I have been using apple products for a long time now, and it seems that for every apple product I buy I manage to find a flaw. whether its iPhones that have scratches and chips out of the box, iPads with uneven tone of the display (one area water than the other), or a MacBook with the lid shifted compared to the base. my experience is that no apple product will be perfect out of the box, and that trying to get a replacement is not worth the hassle as the replacements as well are not perfect out of the box. and lets not talk about fiascos like the butterfly keyboard which was kept alive for way too long.
now, if it was a mid-range tech company, where the products were cheaper, that would have made sense, but the apple brand is synonymous with quality and luxury, and for the price they charge for their products - wouldn’t it have made sense to accept no less than perfection? to expect more rigorous quality control?
maybe people who have insight on how apple and similar companies do quality control can shed some light on that, and on why the end result often doesn’t seem to match Apples reputation?
Apple has had quality control issues in the past like any other firm.
I can recall shoddy keyboards, disintegrating cables, wonky power supplies, lousy antennae, and now that we’re entering an economic slow down, I can see cost cutting getting too severe.
What has also changed is Apple overthinking the plumbing. A great example is putting an angle sensor in laptop lids to determine if the unit is closed. Of course it’s a more complicated piece just for no reason and will fail more than a plain old magnetic sensor.
I remember the fiasco with the fitst iPad Retina models and the yellow blotches on the screens because of glue that had not dried well yet. So many of those devices came with that issue, it was insane.
That’s how I felt about android. Had better but not complete luck with apple (battery issues)

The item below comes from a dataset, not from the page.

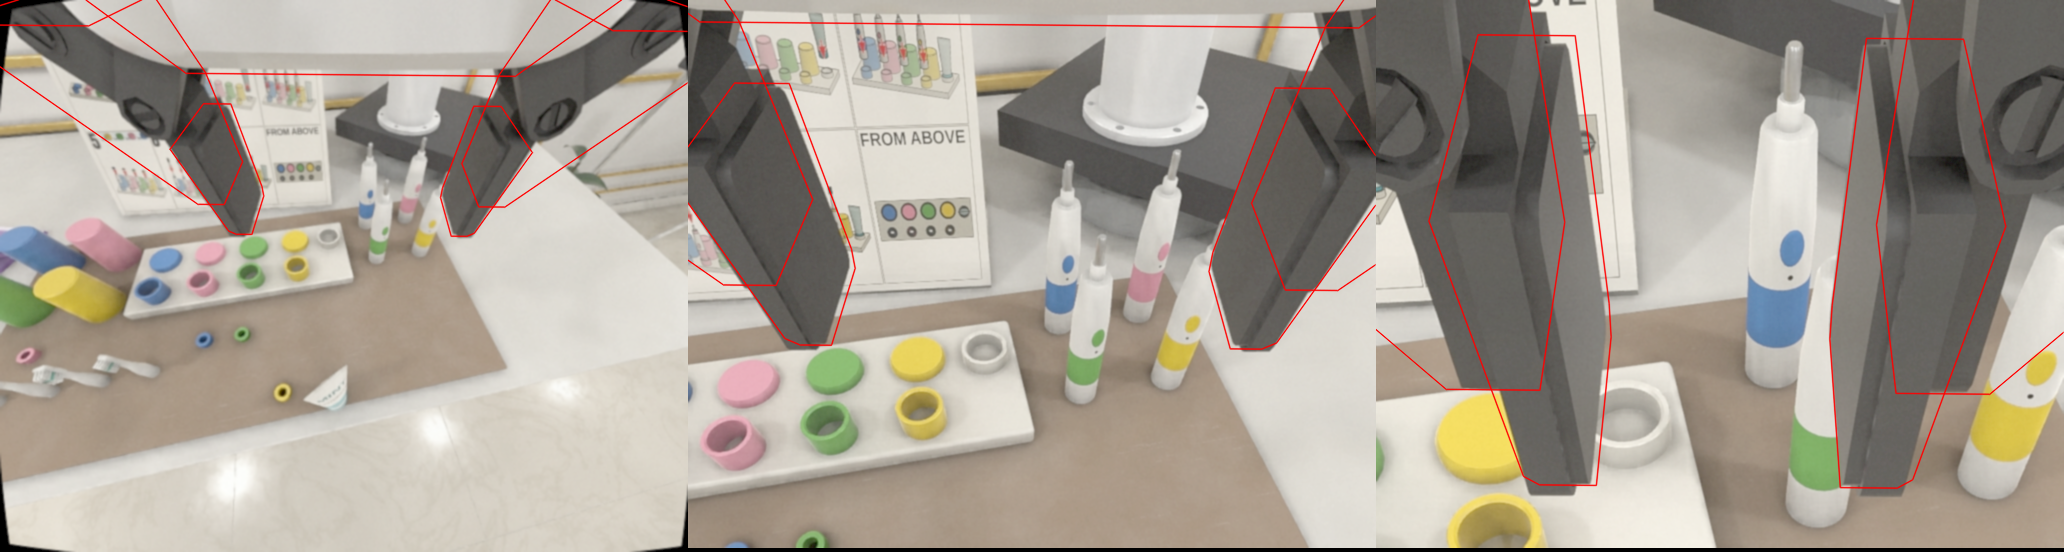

I wouldn’t say so, I think it’s more so the fact the pandemic happened, so manufacturing was all over the place even more than usual, and parts were needing to be rushed on high priority in order to make enough iPhones for the yearly release. Hence last year a lot of people struggling to get a 14 pro device till well into 2023… and now they’ve dropped down to just a small handful of manufacturers and lost a few of their really high end manufacturers. The stresses of the economy touch everything and everyone, including the trillion dollar company Apple.
Chinas running out of kids to work the factories
I’ve noticed slight defects on almost every Apple I’ve bought. Strangely enough, both my 15 Pro and S9 were perfect out of the box. IDK, maybe my eyesight has gotten worse as I’ve gotten older, lol.
Apple has one since they move manufacturering from China to India. Let say they have a lot of catching up to do, and the labors are of different culture and government style so it will be never be an Apple to Apple comparison (no pun). Perhaps you need to understand India productions control as a whole, as a country compares to other Asiatic countries: Taiwan , Vietnam, China, Cambodia , etc.
I find too many people are obsessed with scratches and chips. I watched a lady in the Apple Store reject 2 iMacs for a small scuff mark on the stand portion. Really?
Everything I own from truck, motorcycle, bicycle to toaster has scratches and dents.
Scratches and dents from you using the device are very different from scratches that come out of the box on an expensive, premium device from a company that consistently brags about its quality
I think it’s fair to not want an expensive device to not have any nicks or scratches on them.
If I am understanding your question correctly, you want to know why the apple products are not perfect?
What product have you bought in the last 5 years that was perfect? Understanding that perfect is subjective.
Where was it manufactured?
How much did it cost?
Did it’s perfect add to it’s performance or appearance?People have had hip replacements that were defective.
$3.2M homes with all sorts of defects.
Boeing’s 737Max had software defects that killed people.The Hubble telescope cost $2 Billion and another $700M to fix the spherical aberration defect.
Boeing built a $99M 737Max with a fatal software flaw that ended up killing 346 people.
What is the combined number of auto recalls due to defective components/manufacturing around the world each year?
…good luck finding perfection and expecting flawless iPhones and MacBooks.I’m old enough to remember when an iOS update would crash your entire phone if you answered an incoming call.
Or the time the early, brand new aluminum 15” MBPs shipped with poorly seated displays that developed big white spots all over.
And the original, original 12-inch MBP that ran so hot people cooked eggs on it.
And the Mac OS X (yes that was its name) release that was heavily marketed as “no new features this year, just bug fixes.”
I’m not excusing any of it. Apple’s made of humans. Humans are flawed. 🤷🏻♂️
There is a thing called cost cutting. Apple has been cost cutting not because of lack of money but to increase profit margin. I think they also subtly had a problem with the company that made motherboard parts for iPhones. Now they got 2-3 companies making it for them. China discouraging their citizens from purchasing Apple product has affected their sales to a great extend. India has seen a rise in sales because of recent sales and 2 year EMI facility without downpayment on E-commerce websites. They even got tie up to manufacture base model iPhones here with a big old company that basically owns Land rover even adding the same chassis to their SUVs and runs all chains of Starbucks here.
Yes.
Dust inside iPhone 13 Pro Max lens two years in. Yes.